Different EGFR-TKIs options have provided promising outcomes in the treatment of LM form NSCLC. Erlotinib reportedly could be more effective than gefitinib in the treatment of LM in NSCLC patients [29]. Compared to gefitinib, erlotinib has shown higher CSF concentrations (28.7 vs. 3.7 ng/mL, p = 0.0008) and penetration rates (2.77 vs. 1.13%, p < 0.0001) [30]. Afatinib and icotinib have also shown efficacy on LM from NSCLC with EGFR mutation [31, 32]. Osimertinib (AZD9291) is a third-generation EGFR-TKI targeting sensitized EGFR mutations and acquired EGFR T790 M resistance mutations [33]. The therapy exhibited a better BBB penetration than the other EGFR-TKIs (gefitinib, rociletinib, or afatinib) [34]. The preliminary results from the phase I BLOOM study (NCT02228369) demonstrated that high-dose osimertinib (160 mg daily) showed encouraging activity and manageable tolerability in pretreated EGFR-mutant NSCLC patients with LM confirmed by CSF cytology [35]. In another study, 20 EGFR-mutant LM patients treated with osimertinib had an OS of 18.0 months [36], whereas, OS was only 3.1 months in a cohort of 32 LM patients treated with first- and second-generation EGFR-TKIs [16]. Osimertinib appears to be more effective than the first- and second-generation EGFR-TKIs.

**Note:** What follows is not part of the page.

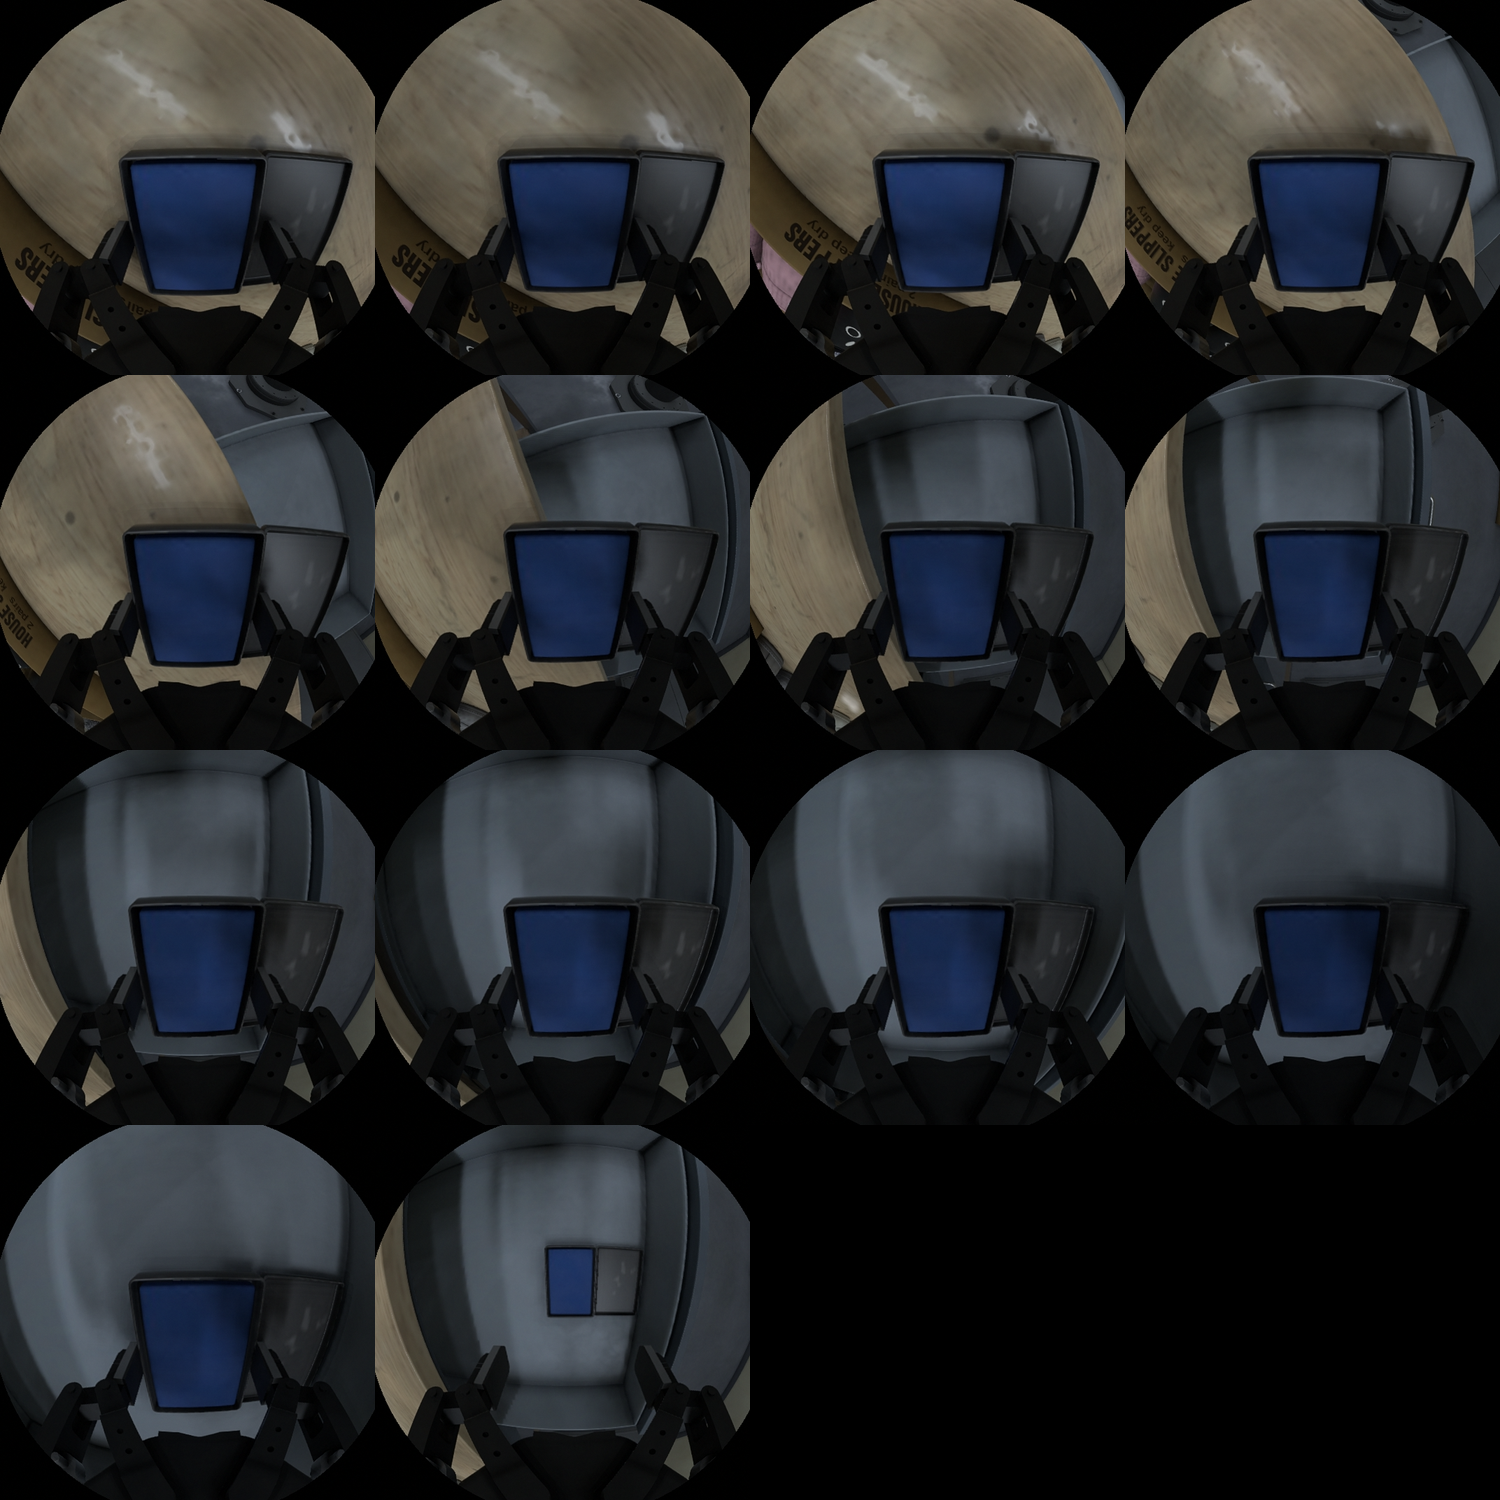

However, the use of osimertinib in the treatment of EGFR-mutant LM has not been approved yet, and further randomized clinical studies are needed to confirm its prowess.

This study, despite its mixed findings, also has several limitations. Firstly, the retrospective design and small sample size affected its statistical power. Moreover, the data were obtained retrospectively from medical records, and there may have been biasing in patient selection. Secondly, the intracranial therapeutic response was not evaluated using CSF parameters. Therefore, our conclusions should be interpreted cautiously.

Conclusion

In conclusion, our study revealed that EGFR-TKIs seems to have an excellent control of LM in NSCLC patients with EGFR mutations even if WBRT is not delivered; on the other hand, WBRT seems to positively influence the survival of these patients even if it does not get the statistical significance. Probably, WBRT could be omitted in asymptomatic patients when EGFR-TKIs are available for LM, thus further avoiding the side effects of WBRT.